Anker’s eufy admits unencrypted video can be accessed, plans review

eufy cameras
Enlarge / Anker’s Eufy division has said that its web portal was not designed for end-to-end encryption and could allow external access with the correct URL.


After two months of arguing with critics about how security researchers could access so many aspects of its “Cloudless” security cameras online, Anker’s smart home division Eufy has provided a lengthy explanation and promises to do so. better.

In multiple responses to The Verge, which has repeatedly criticized Eufy for failing to address key aspects of its security model, Eufy has clearly stated that the video footage produced by its cameras can be accessed, unencrypted, through the Eufy web portal, despite from messages and marketing that suggest otherwise. Eufy also stated that it would bring in penetration testers, commission an independent security researcher’s report, create a bug bounty program, and further detail its security protocols.

Before the end of November 2022, eufy had enjoyed a prominent place among smart home security providers.
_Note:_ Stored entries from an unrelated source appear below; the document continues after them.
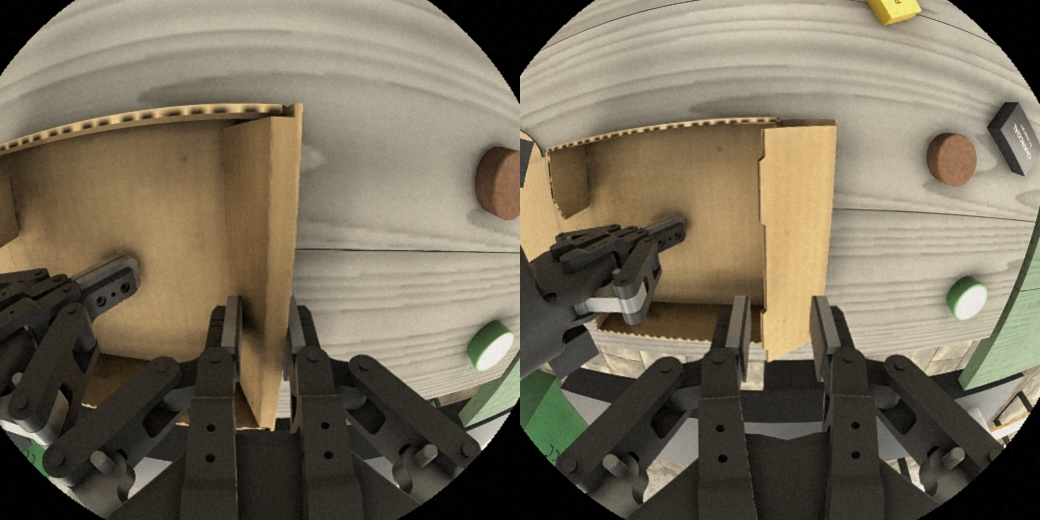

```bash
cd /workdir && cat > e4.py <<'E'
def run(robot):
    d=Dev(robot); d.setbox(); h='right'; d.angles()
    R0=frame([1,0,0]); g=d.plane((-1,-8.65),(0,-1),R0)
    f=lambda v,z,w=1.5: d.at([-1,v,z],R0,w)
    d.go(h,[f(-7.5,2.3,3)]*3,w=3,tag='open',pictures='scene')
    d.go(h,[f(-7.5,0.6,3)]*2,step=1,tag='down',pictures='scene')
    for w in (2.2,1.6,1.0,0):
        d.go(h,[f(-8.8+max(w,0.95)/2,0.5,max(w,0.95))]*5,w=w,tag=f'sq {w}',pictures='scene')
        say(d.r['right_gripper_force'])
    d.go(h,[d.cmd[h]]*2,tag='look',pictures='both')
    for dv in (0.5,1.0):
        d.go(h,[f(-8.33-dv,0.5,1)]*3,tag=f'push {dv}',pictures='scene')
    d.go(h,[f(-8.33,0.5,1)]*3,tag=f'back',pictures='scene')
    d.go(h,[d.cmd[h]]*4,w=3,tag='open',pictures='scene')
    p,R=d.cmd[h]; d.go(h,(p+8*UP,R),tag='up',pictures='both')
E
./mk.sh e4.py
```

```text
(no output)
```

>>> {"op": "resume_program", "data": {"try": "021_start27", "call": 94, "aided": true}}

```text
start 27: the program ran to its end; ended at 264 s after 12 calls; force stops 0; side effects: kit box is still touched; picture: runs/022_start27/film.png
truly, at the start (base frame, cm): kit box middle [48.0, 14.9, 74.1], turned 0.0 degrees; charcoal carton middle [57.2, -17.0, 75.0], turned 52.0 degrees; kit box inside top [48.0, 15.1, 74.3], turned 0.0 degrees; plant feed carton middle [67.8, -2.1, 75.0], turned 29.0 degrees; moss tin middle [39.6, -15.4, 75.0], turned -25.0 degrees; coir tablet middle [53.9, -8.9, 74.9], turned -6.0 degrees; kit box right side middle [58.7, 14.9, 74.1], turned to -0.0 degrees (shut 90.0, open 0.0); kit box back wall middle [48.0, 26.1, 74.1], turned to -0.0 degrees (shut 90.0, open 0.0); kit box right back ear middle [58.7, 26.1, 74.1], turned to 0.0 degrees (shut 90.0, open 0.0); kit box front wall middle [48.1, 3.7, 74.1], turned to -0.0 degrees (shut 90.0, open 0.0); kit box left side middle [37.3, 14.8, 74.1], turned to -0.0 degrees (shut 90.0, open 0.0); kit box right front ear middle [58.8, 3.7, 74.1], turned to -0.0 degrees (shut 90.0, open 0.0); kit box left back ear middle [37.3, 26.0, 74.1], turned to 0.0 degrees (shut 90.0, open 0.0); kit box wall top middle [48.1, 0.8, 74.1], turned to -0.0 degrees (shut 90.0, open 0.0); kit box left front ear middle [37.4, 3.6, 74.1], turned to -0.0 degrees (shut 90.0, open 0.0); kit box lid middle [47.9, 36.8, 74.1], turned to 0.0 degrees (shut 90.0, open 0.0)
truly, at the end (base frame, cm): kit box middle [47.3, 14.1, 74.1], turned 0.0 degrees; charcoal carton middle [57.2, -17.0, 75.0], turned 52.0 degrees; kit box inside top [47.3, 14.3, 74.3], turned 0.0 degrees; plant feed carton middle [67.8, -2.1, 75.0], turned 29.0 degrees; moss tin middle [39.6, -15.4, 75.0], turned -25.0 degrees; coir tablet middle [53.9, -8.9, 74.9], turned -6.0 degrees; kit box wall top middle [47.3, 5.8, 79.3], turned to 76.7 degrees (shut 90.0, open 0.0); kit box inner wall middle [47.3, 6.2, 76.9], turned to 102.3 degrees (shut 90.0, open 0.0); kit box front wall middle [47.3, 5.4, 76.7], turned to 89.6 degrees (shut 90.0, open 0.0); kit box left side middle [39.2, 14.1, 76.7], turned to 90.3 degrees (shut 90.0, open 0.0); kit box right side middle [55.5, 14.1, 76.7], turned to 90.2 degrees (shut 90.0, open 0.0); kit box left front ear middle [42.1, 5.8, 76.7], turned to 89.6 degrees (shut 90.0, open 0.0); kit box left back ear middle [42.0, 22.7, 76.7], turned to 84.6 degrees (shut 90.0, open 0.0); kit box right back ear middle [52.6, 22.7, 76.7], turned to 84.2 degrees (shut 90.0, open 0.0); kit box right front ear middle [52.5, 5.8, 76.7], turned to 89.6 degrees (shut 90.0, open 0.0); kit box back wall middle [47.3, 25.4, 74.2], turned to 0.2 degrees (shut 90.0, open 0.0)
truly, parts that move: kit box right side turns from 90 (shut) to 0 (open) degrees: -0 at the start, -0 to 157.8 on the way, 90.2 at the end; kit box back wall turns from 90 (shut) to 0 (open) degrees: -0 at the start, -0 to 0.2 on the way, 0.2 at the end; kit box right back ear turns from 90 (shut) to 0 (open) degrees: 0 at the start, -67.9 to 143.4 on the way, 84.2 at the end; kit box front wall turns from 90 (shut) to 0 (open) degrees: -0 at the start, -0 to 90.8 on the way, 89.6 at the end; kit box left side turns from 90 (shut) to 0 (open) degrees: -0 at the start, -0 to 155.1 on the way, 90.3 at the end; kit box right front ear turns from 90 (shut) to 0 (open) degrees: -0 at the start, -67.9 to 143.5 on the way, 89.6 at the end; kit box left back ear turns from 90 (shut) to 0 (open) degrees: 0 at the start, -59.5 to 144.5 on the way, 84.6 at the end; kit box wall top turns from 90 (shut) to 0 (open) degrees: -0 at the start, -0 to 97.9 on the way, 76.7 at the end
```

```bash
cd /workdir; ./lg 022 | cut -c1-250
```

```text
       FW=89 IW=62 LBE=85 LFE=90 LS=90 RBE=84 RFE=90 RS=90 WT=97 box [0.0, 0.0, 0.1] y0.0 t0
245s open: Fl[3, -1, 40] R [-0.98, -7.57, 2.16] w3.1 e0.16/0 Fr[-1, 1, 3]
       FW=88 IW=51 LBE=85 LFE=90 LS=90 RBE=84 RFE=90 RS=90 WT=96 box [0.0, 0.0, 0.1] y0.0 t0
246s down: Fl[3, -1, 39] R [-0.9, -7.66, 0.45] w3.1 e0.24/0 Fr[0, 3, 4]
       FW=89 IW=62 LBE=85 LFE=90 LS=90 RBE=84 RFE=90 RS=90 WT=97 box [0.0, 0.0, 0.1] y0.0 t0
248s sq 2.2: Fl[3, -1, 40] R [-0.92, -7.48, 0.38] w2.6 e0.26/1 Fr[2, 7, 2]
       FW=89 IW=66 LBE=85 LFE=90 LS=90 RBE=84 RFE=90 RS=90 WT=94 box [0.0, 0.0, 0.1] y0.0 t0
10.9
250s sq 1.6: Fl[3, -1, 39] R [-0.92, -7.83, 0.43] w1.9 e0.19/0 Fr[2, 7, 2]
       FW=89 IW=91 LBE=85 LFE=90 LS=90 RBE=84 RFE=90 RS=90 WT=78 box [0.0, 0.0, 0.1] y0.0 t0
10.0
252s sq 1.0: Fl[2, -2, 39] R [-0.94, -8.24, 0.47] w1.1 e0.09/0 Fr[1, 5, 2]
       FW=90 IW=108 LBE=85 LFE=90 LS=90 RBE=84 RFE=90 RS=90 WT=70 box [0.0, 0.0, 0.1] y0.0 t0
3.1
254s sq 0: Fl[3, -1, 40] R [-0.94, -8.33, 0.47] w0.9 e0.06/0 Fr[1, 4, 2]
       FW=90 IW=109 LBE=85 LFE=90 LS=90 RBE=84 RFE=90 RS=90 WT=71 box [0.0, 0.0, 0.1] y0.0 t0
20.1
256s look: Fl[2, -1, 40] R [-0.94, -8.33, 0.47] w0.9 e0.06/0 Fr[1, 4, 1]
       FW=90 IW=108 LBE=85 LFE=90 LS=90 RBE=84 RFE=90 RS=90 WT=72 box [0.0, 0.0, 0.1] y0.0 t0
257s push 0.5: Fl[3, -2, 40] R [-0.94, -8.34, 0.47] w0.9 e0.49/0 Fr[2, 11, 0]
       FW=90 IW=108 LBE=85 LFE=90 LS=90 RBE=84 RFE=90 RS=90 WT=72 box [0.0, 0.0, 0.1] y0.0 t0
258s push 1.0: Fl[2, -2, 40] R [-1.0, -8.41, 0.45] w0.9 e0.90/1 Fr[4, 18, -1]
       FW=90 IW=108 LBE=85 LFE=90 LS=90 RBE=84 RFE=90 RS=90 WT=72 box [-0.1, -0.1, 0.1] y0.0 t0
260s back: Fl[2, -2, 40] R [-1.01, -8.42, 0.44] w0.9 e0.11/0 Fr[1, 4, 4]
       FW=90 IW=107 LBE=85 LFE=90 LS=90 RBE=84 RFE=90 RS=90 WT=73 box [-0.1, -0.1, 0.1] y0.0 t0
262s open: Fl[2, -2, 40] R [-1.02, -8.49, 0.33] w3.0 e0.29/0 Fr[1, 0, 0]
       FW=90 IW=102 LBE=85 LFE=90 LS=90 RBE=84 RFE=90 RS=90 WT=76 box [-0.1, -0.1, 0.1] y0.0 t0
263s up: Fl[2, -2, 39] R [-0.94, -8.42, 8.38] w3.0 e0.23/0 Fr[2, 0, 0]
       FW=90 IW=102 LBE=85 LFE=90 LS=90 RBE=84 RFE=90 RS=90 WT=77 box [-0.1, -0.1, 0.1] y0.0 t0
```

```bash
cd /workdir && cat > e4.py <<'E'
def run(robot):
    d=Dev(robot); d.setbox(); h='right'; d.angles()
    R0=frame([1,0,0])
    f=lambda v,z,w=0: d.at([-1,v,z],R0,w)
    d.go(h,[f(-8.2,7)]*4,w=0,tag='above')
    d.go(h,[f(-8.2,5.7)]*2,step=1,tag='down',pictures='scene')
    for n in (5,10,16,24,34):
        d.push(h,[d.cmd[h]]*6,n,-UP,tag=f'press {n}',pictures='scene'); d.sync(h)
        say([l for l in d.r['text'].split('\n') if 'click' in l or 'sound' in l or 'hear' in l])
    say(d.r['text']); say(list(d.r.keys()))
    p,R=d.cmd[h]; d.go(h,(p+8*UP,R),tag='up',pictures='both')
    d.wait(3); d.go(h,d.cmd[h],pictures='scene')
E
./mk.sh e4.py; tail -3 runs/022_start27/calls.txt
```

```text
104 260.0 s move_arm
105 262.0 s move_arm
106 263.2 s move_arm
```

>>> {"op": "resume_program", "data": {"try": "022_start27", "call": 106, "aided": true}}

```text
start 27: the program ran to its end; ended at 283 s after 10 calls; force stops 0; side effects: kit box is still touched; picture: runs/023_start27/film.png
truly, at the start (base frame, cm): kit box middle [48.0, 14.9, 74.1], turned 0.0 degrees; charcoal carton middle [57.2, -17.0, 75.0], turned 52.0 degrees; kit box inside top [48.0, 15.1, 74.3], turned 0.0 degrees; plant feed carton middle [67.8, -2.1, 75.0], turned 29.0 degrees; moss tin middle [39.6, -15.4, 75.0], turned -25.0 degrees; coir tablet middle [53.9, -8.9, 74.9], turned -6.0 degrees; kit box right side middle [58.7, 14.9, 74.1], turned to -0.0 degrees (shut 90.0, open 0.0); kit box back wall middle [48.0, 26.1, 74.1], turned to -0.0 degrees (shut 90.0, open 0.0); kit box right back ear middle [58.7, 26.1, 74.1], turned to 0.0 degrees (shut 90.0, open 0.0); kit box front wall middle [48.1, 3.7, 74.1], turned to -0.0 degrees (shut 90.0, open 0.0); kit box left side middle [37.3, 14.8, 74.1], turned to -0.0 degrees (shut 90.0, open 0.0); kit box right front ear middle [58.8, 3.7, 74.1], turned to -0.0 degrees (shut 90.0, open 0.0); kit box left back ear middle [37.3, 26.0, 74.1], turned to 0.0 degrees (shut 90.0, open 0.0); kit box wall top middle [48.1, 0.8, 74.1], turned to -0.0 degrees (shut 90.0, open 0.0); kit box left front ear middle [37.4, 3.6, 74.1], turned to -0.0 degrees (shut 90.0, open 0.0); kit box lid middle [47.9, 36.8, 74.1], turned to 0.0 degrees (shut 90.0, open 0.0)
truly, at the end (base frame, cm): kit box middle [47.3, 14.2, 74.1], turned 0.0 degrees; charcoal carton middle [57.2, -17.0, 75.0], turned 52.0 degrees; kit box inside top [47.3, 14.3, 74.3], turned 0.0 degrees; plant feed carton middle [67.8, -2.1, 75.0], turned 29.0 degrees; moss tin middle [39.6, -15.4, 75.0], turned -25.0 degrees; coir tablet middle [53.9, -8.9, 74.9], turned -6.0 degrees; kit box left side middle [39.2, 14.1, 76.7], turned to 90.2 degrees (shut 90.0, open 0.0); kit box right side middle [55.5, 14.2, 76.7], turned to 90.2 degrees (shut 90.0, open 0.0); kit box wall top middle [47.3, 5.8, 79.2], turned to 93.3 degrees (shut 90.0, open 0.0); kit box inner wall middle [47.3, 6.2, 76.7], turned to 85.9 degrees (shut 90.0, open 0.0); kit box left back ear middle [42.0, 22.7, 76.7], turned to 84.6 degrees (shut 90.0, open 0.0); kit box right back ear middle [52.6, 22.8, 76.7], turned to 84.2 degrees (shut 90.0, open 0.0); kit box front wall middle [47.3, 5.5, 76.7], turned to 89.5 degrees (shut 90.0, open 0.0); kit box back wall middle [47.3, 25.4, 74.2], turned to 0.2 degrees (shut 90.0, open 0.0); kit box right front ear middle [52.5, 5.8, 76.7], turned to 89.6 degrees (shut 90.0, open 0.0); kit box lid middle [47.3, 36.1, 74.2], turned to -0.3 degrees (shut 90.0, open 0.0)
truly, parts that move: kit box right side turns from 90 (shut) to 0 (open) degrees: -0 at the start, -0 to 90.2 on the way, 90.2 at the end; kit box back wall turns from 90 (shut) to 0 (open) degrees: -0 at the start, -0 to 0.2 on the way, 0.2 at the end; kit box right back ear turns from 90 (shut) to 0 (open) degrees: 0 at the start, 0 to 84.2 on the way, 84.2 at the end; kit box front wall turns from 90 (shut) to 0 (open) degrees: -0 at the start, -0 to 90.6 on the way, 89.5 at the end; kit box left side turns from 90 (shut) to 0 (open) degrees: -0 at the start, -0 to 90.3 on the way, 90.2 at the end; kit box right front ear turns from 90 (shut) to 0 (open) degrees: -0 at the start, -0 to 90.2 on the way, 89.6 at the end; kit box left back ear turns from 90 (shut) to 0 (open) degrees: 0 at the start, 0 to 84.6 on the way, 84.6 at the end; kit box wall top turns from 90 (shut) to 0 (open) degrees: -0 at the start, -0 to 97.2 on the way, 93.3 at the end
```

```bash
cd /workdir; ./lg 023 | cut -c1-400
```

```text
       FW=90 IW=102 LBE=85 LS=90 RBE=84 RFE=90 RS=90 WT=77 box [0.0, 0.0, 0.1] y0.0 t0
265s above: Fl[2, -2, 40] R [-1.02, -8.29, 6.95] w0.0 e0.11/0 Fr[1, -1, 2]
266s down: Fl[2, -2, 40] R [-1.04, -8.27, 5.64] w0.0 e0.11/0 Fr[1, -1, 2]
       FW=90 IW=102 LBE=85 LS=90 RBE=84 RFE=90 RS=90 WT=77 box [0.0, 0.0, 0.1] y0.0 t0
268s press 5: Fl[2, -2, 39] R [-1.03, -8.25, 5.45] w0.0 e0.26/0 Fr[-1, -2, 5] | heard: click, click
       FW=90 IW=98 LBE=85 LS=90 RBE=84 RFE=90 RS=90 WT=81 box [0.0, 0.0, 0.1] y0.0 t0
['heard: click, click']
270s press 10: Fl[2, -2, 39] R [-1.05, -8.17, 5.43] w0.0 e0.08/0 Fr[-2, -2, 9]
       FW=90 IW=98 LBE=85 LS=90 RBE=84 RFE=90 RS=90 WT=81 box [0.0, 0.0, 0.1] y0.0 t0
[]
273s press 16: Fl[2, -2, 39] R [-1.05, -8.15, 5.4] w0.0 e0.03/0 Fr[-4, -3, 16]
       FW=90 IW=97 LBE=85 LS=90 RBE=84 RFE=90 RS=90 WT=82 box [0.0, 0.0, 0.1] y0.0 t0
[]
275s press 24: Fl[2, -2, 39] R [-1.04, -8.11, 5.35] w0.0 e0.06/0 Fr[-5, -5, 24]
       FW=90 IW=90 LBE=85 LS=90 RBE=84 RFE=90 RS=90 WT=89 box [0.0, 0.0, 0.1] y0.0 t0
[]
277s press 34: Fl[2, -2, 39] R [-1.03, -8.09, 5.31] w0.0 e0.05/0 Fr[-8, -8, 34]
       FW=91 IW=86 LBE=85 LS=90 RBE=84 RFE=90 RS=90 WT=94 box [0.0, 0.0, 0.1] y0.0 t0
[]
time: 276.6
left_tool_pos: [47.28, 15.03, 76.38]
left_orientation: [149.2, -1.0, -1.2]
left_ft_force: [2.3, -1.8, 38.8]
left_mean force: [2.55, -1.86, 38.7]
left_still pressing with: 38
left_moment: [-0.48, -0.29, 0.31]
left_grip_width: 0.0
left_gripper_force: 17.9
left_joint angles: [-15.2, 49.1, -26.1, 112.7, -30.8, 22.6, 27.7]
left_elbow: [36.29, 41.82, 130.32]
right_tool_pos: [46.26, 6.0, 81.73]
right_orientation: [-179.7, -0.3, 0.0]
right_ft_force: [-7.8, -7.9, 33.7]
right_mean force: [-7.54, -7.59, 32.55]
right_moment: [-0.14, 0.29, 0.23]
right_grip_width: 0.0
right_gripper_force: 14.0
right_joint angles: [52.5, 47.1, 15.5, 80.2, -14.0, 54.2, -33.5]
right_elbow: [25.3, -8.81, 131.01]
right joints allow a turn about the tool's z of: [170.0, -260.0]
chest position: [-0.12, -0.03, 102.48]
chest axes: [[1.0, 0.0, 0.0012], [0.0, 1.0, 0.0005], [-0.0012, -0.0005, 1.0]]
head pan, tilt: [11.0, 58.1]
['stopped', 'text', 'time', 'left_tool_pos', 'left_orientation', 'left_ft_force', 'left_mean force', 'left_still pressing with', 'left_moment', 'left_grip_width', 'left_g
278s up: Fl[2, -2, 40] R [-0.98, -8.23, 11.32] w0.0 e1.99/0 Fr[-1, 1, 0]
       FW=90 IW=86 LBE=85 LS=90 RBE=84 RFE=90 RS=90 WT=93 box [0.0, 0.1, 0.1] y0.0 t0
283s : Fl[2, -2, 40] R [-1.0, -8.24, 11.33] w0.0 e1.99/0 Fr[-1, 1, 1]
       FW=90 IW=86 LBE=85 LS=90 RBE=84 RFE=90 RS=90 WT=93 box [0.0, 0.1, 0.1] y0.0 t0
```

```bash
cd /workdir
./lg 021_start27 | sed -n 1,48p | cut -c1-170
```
For those willing to trust any company with home video streams and other data, Eufy was marketed as offering “No Clouds, No Cost”, with encrypted streams delivered only to local storage.

then came the first of eufy’s unfortunate revelations. Security consultant and researcher. Paul Moore asked Eufy on Twitter about various discrepancies he discovered. Doorbell camera images of him, apparently tagged with facial recognition data, were accessible from public URLs. Camera footage, when on, was apparently accessible without VLC Media Player authentication (somewhat later confirmed by The Verge). Eufy issued a statement stating that she essentially had not fully explained how he used cloud servers to provide mobile notifications and was committed to updating his language. Moore went silent after tweeting about “a long discussion” with Eufy’s legal team.

Days later, another security researcher confirmed that, given the URL inside a Eufy user’s web portal, could be transmitted. The URL encryption scheme also seemed to lack sophistication; as the same researcher told Ars, only 65,535 combinations were needed for brute force, “which a computer can execute quite fast.” Anker then increased the number of random characters needed to guess URL strings and said it had removed the ability for media players to play a user’s strings even if they had the URL.

Eufy issued a statement to The Verge, Ars and other publications at the time, noting that it “totally” disagreed with the “allegations made against the company regarding the safety of our products.” After continued pressure from The Verge, Anker issued a lengthy statement detailing his past mistakes and future plans.

Among Anker/Eufy’s notable statements:

  • Your web portal now prohibits users from entering “debugging mode”.
  • The content of the video transmission is encrypted and is inaccessible outside the portal.
  • While “only 0.1 percent” of current daily users access the portal, it “had some issues,” which have been resolved.
  • eufy is pushing WebRTC to all of its security devices as the end-to-end encrypted stream protocol.
  • Facial recognition images have been uploaded to the cloud to help replace/reset/add doorbells with existing image sets, but have been discontinued. No recognition data was included with images sent to the cloud.
  • Outside of the “recent problem with the web portal”, all other videos use end-to-end encryption.
  • A “leading and well-known security expert” will produce a report on Eufy’s systems.
  • “Several new security consulting, certification and penetration testing companies” will be contracted for risk assessment.
  • A “Eufy Security rewards program” will be established.
  • The company promises to “provide more timely updates in our community (and the media!).”